The Millionaire and the M.D.

By: Teresa Southwick

When Rebecca looked around at the quiet beauty of the yellow rose painting on the wall and the words inscribed over the archway—Dignity, Collaboration, Justice, Stewardship, Excellence—her own soul sighed contentedly. Within these walls, she felt confident, fulfilled, at peace.

She stopped at the information desk and smiled at the older woman with glasses. “Hi, Sister Mary.”

“Dr. Hamilton. How wonderful to see you. You’re here for your workshop. Do you also have patients to see?”

The hospital board of directors had talked her into doing ongoing educational workshops to educate the public about the prevention and risks of teenage pregnancy. This was her third time and the first two had had dismal turnouts. Sister Mary was in charge of volunteers and felt guilty that Rebecca’s time was wasted unless she also had another reason for being here.

Rebecca nodded. “Yes, I have a couple patients to look in on while I’m here.”

“Good.” The nun glanced down at a paper in front of her. “You’re in the McDonald conference room again.”

Rebecca nodded. “If anyone shows up, promise me they won’t go down the street for a Happy Meal.”

“I’m terribly sorry about that misunderstanding, dear. The volunteer was new. We’ll make sure it doesn’t happen again.”

“Assuming anyone actually shows up.”

“Someone already has. I made sure he knew the McDonald conference room was not a fast-food establishment.”

“Thanks, Sister.”

Rebecca’s curiosity spiked as she walked away from the desk. He? Her goal was to reach teenage girls and prevent situations like Amy Thorne’s. But it takes two to tango as the saying went and just because boys were anatomically incapable of carrying a baby didn’t mean they shouldn’t understand their responsibilities in preventing conception. Unfortunately, she’d found that an abundance of testosterone limited a boy’s ability to think with his head, and they didn’t normally seek out information voluntarily.
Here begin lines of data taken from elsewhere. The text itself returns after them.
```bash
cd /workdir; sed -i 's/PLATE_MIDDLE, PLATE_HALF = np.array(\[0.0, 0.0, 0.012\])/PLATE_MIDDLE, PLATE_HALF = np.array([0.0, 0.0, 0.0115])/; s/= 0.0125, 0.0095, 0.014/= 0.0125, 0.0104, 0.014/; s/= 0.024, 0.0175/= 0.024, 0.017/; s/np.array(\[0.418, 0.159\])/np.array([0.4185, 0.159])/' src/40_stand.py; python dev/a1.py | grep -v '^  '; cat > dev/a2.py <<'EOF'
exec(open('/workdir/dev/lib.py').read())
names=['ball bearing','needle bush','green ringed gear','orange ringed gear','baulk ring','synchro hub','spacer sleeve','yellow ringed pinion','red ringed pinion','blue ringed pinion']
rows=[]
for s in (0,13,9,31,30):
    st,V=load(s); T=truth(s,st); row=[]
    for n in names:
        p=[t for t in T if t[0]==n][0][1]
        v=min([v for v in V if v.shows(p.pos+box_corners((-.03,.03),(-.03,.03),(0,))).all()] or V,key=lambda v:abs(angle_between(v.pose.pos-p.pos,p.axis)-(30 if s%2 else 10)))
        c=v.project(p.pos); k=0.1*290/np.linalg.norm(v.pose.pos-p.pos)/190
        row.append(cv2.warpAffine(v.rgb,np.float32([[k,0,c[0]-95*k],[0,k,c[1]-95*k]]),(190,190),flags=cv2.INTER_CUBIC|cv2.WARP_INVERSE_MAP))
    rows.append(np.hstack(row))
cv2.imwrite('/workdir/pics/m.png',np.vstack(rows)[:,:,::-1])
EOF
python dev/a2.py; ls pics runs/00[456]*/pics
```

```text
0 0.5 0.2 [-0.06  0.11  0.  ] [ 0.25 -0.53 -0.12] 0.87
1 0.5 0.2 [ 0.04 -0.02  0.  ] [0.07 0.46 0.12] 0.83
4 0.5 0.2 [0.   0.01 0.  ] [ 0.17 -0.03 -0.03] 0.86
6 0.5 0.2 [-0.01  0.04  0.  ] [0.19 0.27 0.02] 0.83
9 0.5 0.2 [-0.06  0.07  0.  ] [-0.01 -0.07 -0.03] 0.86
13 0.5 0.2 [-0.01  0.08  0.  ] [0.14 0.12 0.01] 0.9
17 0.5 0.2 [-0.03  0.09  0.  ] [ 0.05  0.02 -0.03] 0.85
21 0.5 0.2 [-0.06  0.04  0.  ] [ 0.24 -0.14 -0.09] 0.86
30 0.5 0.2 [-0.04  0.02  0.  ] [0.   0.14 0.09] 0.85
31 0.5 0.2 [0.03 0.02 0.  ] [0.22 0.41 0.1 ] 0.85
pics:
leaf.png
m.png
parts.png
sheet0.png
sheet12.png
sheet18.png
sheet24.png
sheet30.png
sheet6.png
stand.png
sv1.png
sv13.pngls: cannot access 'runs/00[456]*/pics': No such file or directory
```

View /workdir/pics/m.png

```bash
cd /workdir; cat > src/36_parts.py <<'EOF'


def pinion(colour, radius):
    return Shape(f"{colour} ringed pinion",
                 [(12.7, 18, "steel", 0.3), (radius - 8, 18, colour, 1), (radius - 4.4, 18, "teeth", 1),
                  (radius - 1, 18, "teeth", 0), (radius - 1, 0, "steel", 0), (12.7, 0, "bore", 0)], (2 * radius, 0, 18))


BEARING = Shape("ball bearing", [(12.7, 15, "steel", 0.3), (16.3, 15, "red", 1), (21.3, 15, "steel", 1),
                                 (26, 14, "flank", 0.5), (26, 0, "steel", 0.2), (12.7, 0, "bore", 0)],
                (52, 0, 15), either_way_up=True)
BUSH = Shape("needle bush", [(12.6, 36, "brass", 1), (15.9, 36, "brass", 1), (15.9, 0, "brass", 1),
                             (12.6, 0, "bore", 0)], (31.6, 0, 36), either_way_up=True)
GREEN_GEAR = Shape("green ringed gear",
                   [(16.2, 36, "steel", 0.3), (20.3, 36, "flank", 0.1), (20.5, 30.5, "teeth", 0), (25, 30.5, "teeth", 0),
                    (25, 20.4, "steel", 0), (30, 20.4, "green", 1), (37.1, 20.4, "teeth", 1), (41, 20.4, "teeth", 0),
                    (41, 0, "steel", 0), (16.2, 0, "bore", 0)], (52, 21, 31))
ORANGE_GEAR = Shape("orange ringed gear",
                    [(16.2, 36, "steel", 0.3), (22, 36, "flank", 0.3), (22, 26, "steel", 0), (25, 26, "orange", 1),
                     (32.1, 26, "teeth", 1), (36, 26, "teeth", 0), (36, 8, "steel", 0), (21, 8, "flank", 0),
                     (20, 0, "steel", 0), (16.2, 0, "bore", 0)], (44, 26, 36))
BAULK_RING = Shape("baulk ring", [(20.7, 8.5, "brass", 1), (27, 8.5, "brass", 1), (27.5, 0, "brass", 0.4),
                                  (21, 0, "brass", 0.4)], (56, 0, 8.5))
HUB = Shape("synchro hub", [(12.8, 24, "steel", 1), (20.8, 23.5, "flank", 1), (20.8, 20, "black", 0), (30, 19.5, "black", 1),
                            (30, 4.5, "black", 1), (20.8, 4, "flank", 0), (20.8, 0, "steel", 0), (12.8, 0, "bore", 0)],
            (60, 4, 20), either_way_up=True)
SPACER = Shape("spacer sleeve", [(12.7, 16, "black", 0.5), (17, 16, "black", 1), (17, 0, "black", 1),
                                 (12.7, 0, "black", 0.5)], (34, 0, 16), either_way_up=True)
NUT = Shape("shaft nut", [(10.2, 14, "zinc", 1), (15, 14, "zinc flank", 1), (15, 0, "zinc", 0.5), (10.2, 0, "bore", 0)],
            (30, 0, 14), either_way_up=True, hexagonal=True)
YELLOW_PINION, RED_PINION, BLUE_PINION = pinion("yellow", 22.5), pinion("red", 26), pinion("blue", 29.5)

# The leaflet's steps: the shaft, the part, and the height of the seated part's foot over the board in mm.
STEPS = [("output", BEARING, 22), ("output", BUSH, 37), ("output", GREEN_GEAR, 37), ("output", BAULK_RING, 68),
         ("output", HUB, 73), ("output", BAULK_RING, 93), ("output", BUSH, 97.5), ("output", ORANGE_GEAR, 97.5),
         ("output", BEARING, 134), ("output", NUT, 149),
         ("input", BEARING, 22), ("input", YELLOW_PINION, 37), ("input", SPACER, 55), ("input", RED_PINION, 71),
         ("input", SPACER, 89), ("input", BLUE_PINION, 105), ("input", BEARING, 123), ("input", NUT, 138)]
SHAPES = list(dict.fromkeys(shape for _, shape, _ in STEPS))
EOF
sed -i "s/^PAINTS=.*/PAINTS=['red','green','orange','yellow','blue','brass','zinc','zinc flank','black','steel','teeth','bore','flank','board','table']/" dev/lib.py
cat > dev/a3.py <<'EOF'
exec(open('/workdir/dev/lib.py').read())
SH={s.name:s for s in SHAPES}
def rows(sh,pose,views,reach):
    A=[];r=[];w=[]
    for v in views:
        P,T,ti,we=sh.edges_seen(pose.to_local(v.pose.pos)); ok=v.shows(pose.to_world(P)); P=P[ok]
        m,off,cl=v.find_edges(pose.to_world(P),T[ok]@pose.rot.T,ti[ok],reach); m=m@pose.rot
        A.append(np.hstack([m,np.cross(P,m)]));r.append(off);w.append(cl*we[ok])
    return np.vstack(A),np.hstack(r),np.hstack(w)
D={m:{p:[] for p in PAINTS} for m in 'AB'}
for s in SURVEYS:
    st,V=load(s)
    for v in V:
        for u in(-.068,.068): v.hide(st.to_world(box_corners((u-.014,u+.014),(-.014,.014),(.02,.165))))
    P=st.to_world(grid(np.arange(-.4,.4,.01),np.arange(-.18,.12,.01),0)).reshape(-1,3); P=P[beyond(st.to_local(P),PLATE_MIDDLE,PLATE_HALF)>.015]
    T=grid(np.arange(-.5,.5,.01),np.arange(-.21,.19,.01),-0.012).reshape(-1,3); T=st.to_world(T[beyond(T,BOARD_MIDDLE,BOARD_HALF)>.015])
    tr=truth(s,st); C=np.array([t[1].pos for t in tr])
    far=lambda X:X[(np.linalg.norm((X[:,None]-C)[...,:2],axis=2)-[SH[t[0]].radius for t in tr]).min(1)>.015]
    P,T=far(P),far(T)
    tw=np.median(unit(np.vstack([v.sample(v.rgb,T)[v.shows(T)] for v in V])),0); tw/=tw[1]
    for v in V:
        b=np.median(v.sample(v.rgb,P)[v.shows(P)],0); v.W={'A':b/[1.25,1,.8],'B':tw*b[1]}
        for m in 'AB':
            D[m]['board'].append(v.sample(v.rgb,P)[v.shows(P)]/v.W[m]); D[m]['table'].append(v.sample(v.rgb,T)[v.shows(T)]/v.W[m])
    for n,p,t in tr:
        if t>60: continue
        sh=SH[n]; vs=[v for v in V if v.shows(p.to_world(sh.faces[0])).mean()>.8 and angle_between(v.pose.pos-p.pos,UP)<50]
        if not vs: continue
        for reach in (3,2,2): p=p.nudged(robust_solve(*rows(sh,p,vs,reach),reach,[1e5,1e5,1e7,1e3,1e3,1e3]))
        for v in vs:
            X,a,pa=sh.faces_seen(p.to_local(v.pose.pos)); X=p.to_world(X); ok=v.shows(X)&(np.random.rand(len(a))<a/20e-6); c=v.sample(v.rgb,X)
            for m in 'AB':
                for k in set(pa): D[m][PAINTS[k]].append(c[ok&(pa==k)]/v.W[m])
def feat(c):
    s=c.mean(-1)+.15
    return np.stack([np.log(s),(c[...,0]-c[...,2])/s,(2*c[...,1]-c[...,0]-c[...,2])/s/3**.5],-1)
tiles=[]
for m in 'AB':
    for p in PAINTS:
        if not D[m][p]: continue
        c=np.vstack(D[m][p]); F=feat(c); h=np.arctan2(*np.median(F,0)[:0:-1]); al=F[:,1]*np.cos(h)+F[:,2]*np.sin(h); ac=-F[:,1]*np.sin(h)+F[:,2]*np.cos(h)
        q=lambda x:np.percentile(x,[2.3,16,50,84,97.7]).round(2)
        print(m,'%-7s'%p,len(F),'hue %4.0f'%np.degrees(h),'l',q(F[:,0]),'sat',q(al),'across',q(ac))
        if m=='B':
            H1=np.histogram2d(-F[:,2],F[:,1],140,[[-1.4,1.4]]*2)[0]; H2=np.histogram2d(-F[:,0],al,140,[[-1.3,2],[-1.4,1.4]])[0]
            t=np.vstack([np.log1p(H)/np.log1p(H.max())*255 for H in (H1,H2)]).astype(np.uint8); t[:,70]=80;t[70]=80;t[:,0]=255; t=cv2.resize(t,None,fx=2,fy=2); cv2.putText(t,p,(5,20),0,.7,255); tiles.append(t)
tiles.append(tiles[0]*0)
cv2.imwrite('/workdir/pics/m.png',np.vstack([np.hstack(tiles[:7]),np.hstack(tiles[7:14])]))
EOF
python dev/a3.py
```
So a he at her workshop was a major surprise.

She pulled open the heavy conference room door and walked past the chairs in the reception area. The McDonald conference room was divided into two smaller areas that could be combined into one large room if turnout warranted. Based on past results, she had no illusions it would be warranted for her.

When she rounded the corner into the tiny room and saw who her “he” was, she wanted to walk out again.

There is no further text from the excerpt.